L’objectif est clair : internaliser les opérations et réduire les coûts fixes pour restaurer la viabilité financière des mines. En modernisant la flotte et en internalisant les activités clés, l’État espère retrouver des marges de manœuvre et rentabiliser l’investissement initial.

Un modèle à l’épreuve : souveraineté minière et gestion publique

La trajectoire des mines de Boungou et Wahgnion est scrutée de près par les voisins du Burkina Faso, notamment ceux de l’Alliance des États du Sahel (AES). Cette stratégie de nationalisation interroge : l’État burkinabè possède-t-il l’expertise et la rigueur managériale nécessaires pour gérer des actifs aussi complexes ?

Le succès dépendra de plusieurs facteurs :

  • La capacité à rationaliser les coûts et à stabiliser la production.
  • La sécurisation des sites et des voies d’approvisionnement dans un contexte régional instable.
  • La mise en place d’une gouvernance transparente et efficace.

Si le Burkina Faso parvient à transformer cette nationalisation en une réussite industrielle, il pourrait inspirer d’autres pays africains. Dans le cas contraire, le rêve d’une exploitation minière souveraine risquerait de peser lourdement sur les finances publiques, déjà mises à rude épreuve.

Vers une nouvelle ère minière au Burkina Faso ?

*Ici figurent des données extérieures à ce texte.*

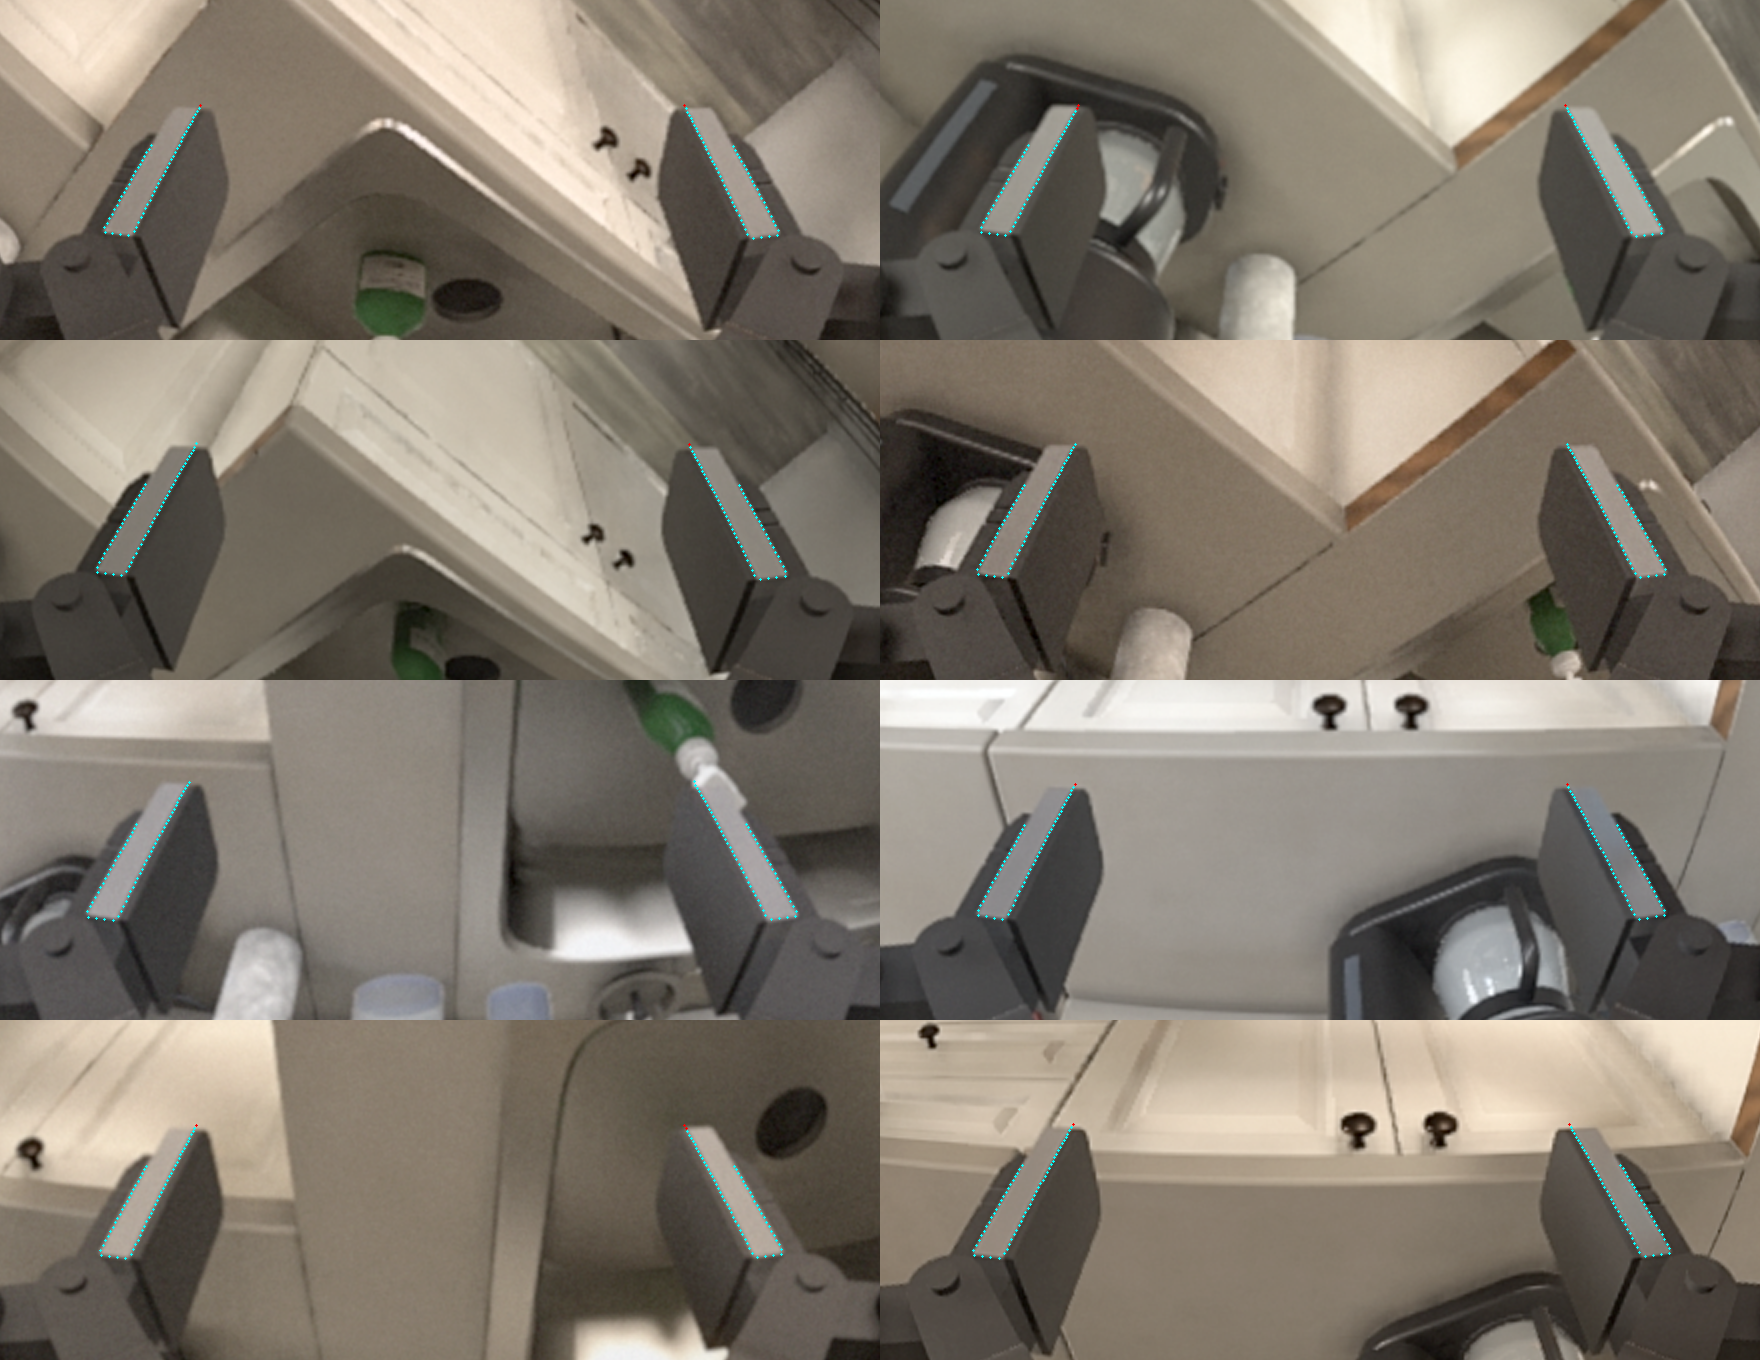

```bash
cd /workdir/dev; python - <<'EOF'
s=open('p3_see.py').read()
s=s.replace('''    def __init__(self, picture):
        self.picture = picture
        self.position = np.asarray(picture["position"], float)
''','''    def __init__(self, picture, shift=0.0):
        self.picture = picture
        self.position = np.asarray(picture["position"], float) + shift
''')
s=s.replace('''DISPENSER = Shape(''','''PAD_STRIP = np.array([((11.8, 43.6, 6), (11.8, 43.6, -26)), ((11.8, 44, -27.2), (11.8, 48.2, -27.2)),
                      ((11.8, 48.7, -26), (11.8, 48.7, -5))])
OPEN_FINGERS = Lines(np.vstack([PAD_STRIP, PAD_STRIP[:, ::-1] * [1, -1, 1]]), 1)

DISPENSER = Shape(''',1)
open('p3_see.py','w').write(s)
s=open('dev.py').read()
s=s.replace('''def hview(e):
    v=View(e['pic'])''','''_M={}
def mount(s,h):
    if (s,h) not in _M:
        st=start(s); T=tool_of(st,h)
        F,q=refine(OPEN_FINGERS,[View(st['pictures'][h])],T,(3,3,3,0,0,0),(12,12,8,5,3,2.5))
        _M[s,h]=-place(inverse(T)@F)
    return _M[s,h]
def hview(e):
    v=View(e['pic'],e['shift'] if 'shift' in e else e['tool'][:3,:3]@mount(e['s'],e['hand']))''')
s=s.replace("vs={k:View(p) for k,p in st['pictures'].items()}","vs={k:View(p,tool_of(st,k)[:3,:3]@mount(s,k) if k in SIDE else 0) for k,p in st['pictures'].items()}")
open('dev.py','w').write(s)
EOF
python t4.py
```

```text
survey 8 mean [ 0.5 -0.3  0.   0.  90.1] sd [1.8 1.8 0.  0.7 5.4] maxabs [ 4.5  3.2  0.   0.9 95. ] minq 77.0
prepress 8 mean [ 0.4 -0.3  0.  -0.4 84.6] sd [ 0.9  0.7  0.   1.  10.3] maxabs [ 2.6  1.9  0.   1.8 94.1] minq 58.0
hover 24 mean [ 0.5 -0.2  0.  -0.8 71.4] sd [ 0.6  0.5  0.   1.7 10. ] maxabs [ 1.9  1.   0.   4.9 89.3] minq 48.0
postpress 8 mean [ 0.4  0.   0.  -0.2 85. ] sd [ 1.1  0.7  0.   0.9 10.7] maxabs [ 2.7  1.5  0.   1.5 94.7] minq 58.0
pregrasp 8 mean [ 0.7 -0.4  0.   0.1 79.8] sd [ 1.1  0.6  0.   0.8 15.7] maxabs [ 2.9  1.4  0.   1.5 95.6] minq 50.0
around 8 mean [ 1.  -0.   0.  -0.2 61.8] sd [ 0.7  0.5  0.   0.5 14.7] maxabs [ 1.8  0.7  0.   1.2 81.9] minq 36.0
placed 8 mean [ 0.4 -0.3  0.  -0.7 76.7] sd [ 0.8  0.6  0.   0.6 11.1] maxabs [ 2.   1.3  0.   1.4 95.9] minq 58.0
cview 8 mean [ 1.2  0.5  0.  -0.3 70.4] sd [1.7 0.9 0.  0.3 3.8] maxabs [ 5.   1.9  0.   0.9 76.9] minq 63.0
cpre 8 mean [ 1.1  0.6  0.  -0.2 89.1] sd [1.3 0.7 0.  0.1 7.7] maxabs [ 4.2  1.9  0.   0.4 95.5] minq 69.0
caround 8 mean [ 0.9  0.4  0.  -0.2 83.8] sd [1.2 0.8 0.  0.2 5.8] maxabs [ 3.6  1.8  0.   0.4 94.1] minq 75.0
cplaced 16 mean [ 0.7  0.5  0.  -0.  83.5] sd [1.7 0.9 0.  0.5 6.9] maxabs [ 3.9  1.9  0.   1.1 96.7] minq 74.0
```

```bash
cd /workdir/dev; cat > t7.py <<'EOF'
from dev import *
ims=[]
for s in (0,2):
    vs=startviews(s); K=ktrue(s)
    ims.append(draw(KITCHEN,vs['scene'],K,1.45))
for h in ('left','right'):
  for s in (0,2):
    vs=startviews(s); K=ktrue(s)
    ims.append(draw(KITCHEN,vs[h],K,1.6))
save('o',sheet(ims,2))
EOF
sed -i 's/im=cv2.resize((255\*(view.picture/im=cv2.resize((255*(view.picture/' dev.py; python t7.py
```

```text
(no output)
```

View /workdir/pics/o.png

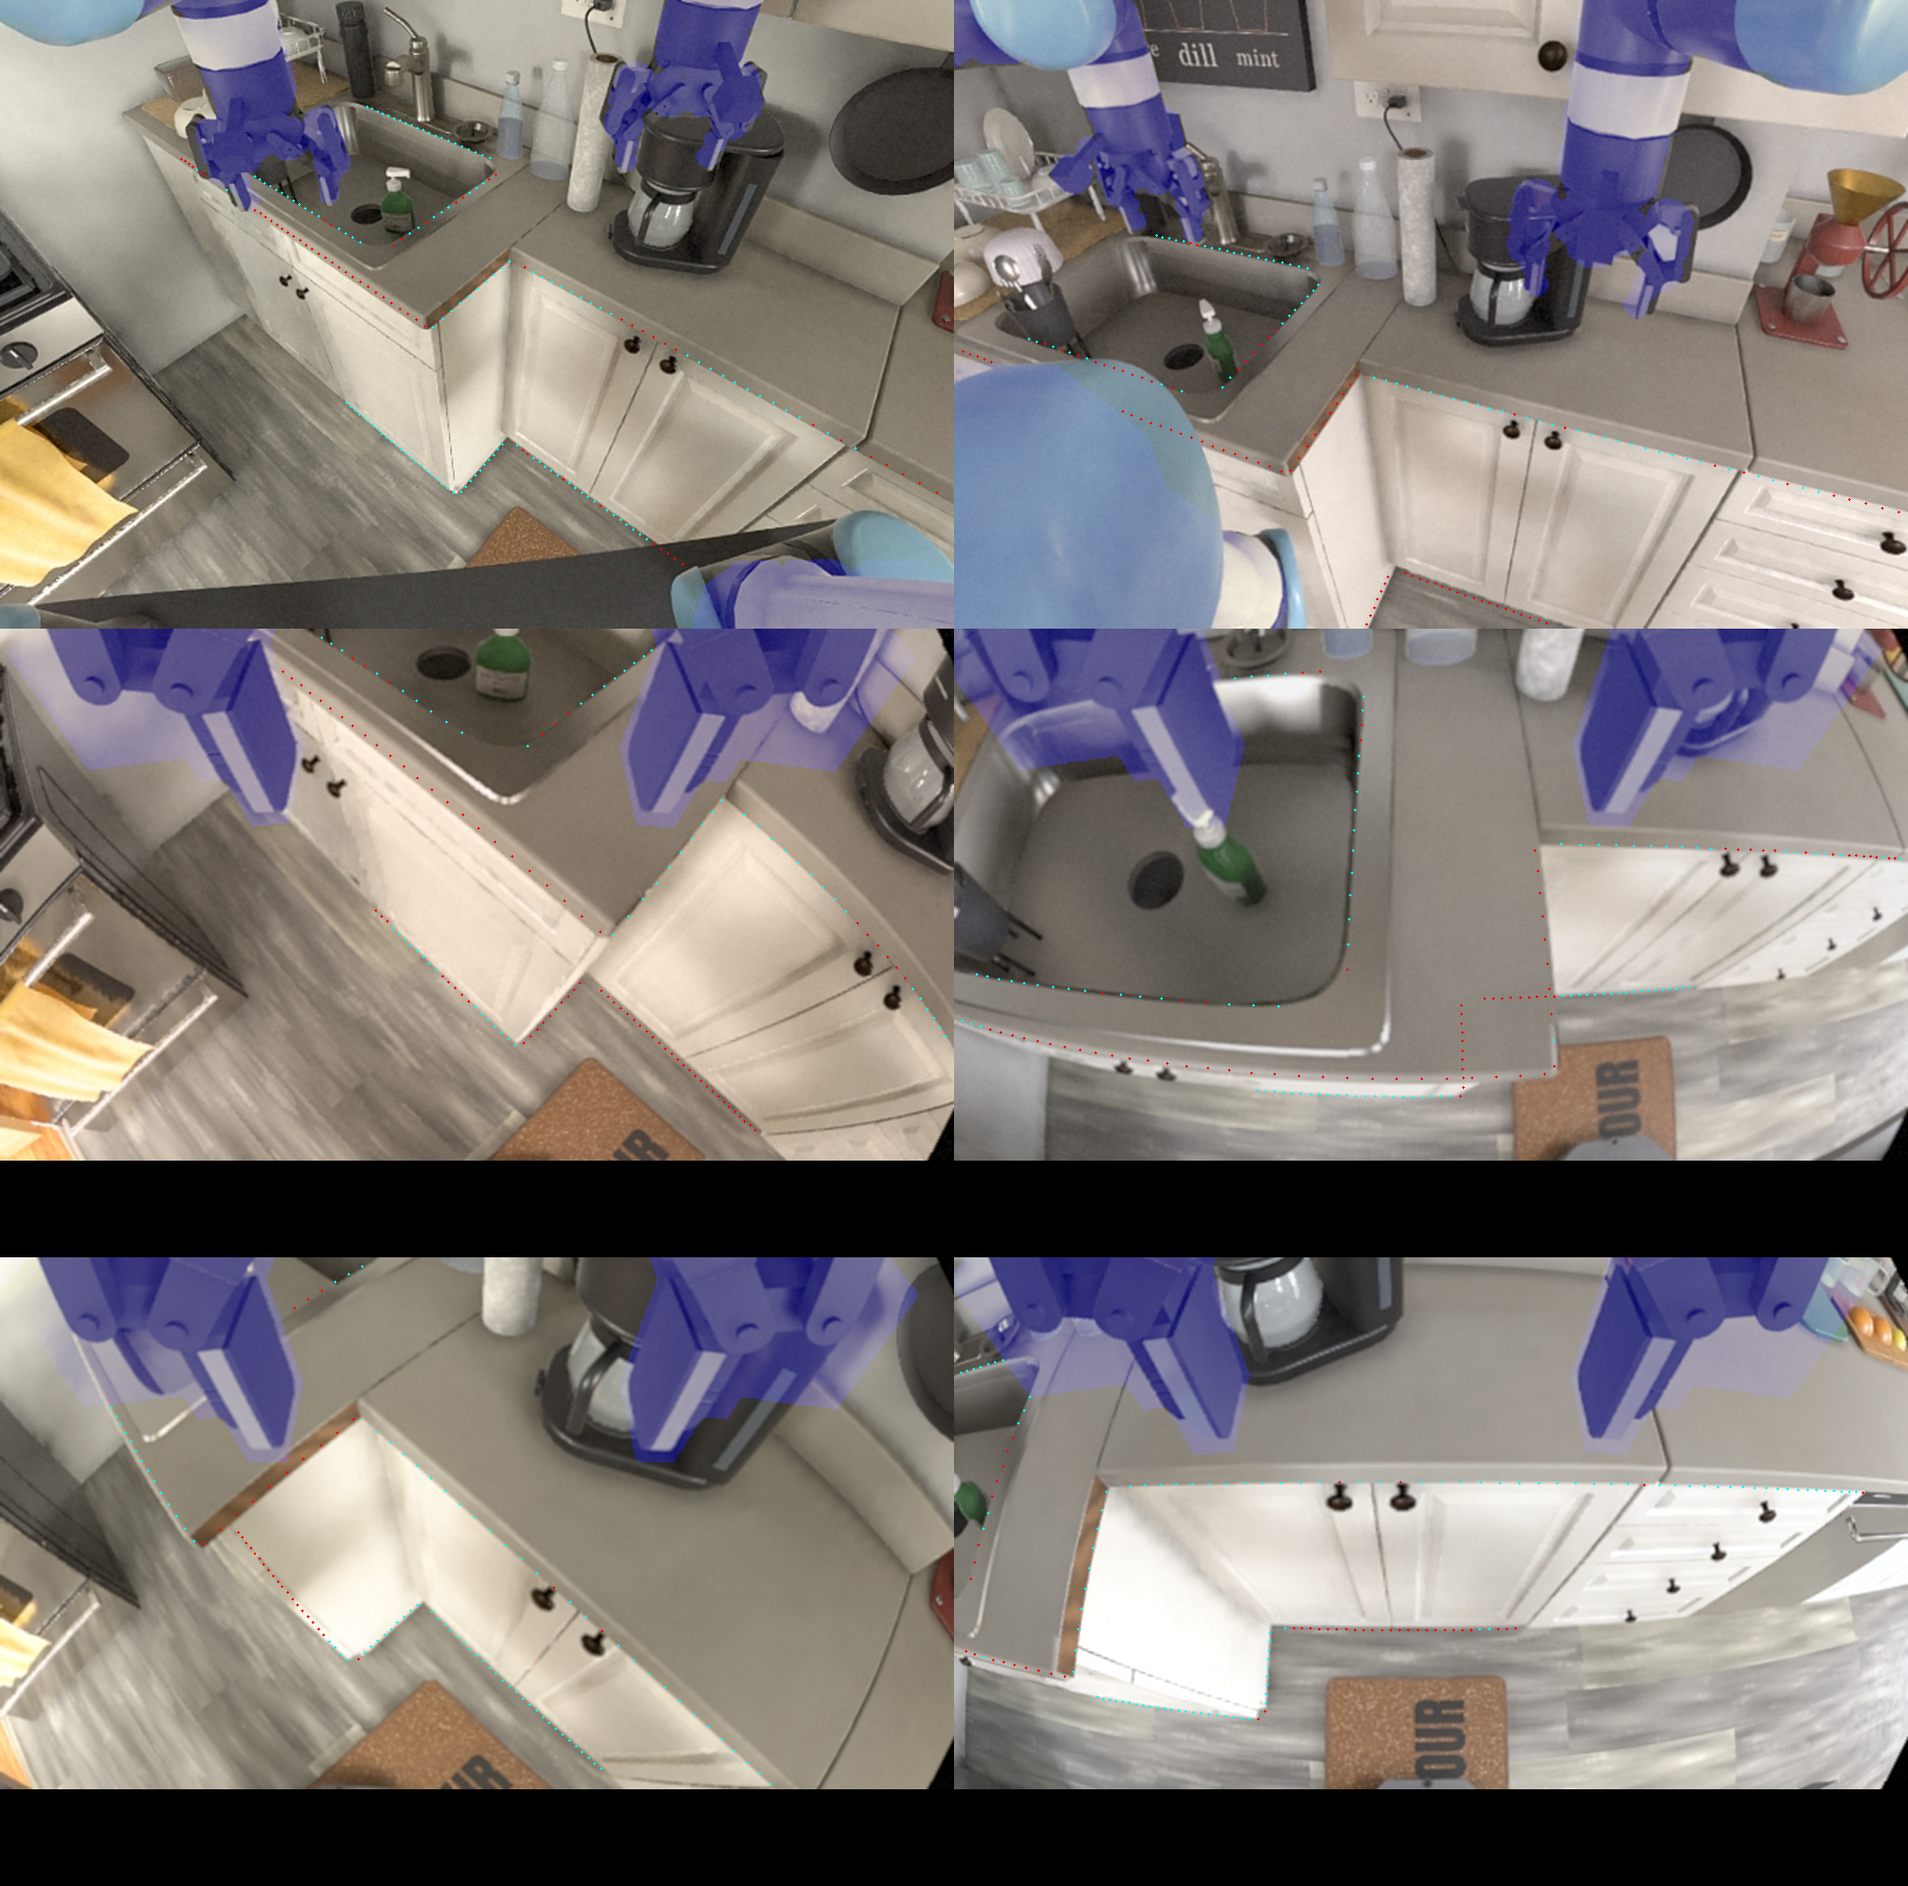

Le rachat des mines de Boungou et Wahgnion était avant tout un symbole de souveraineté, salué par une partie de la population. Mais le véritable défi commence maintenant : passer du symbole à la réalité industrielle. Avec les fonds de la BOAD et une gestion rigoureuse, le Burkina Faso a une chance de prouver que l’or nationalisé peut être une source de richesse durable pour le pays.